En cualquiera de los casos, el malestar se concibe
como un "daño" que nos inflige un "otro" al que debemos
dejar "fuera" del "nosotros" para recuperar la normalidad.
Y de ese modo, cerraremos la herida, calmaremos tanta inquietud, detendremos la
zozobra y recuperaremos el equilibrio, revirtiendo nuestra
"decadencia".
Deseo de orden y normalidad, deseo de protección y
soberanía. Eso por un lado, pero no sólo. También deseo de que todo
salte por los aires.
— Desorden: me refiero
al gozo de "dar una patada al consenso" que, con buenos modales
y bonitos discursos, nos ha traído la ruina. A una izquierda que extiende por
todas partes la desigualdad, la guerra y la deportación de personas, pero
"guardando las formas". A la élite progresista del Partido Demócrata
que vive ajena e insensible a las preocupaciones de las clases populares y se
burla además de sus modos de vida, sus gustos y sus referentes. A los
"parisinos" que votan socialista, compran a precio de saldo las casas
y las granjas que los habitantes de Aisne ya no pueden sostener y despotrican
contra los pobres que votan a la derecha. Etc.

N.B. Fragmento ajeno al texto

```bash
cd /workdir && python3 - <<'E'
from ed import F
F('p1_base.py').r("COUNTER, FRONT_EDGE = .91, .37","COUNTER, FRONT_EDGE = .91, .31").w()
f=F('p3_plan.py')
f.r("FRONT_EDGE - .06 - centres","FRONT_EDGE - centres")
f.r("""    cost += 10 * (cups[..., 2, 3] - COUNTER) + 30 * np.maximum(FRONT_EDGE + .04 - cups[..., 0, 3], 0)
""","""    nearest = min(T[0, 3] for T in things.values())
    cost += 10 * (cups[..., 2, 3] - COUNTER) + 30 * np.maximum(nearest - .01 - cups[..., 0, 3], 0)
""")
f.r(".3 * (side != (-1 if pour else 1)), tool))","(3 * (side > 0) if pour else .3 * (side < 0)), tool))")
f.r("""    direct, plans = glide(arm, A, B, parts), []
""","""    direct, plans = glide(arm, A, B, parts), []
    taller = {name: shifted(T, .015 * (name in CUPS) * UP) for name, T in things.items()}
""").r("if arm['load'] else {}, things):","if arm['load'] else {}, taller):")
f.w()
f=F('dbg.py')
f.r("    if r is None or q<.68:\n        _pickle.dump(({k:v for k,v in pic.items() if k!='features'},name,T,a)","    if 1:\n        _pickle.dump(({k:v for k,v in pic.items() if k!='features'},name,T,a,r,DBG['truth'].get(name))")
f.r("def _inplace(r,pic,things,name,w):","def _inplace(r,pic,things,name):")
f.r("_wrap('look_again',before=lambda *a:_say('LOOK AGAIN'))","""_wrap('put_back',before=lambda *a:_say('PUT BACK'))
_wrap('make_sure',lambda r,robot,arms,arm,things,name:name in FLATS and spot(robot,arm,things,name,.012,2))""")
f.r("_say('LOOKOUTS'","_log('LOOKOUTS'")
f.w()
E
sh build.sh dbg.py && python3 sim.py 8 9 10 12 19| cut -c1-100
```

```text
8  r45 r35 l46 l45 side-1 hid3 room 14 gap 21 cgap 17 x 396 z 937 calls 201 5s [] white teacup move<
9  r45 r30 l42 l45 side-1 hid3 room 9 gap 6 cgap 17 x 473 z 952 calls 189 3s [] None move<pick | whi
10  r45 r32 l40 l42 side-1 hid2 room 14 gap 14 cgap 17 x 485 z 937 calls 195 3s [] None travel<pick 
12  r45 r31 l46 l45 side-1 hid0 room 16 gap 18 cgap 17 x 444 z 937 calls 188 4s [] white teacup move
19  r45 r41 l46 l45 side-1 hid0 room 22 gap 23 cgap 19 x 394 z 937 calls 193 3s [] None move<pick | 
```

En un mundo en el que todo parece atado y bien
atado, en el que ningún gesto (por arriba o por abajo) parece capaz de
cortocircuitar el estado de cosas y abrir lo posible, Trump, el Brexit, el FN
canalizan las ganas de que "pase algo", de ver ocurrir "lo
imposible", eso justamente que todas las voces políticamente correctas
consideran "que no puede ni debe pasar", lo demoníaco... ¿Quién
da más? ¡Y sólo con un voto! Es decir, sin perder en ningún momento la posición
del espectador en la película de catátrofes.
Debates en el campo progresista
Más allá de la "superioridad moral", que
renuncia a preguntarse por lo que no entiende, etiquetándolo simplemente como
el resurgir de la ignorancia y la brutalidad, hay otras dos lecturas de la
situación actual en el campo "progresista" que merecen atención y
discusión: la "marxista" y la "populista".
— La lectura "marxista" encuentra
el origen-causa de lo que pasa en la desconfiguración de la izquierda (y, en
general, del paradigma de la lucha de clases). Es decir: el malestar social,
que antes tenía estructuras organizativas y cognitivas para enfocarse por
izquierda, hoy ha quedado huérfano.
Y es la derecha populista la que adopta al
huérfano, elevando el tono de voz e interpelando al descontento, ofreciendo al
malestar (el miedo, la rabia, la incertidumbre) esquemas explicativos, vías
para canalizarlo y enemigos contra los que dirigirse. A través de las
"guerras culturales" (en torno al aborto, las creencias religiosas,
los estilos de vida, etc.), la derecha populista capta el "resentimiento
de clase" redirigiéndolo contra "los enemigos de los valores
tradicionales". Es decir, traduce los conflictos
político-económicos como conflictos morales e identitarios. "La guerra
cultural es una guerra de clases, pero deformada", dice Zizek.
¿De qué se trata entonces? De re-crear las
estructuras cognitivas y organizativas de la lucha de clases, politizando la
economía, hablando de intereses materiales, reconstruyendo la izquierda. Pero,
¿podemos reducir el malestar contemporáneo a una cuestión económica-de clase?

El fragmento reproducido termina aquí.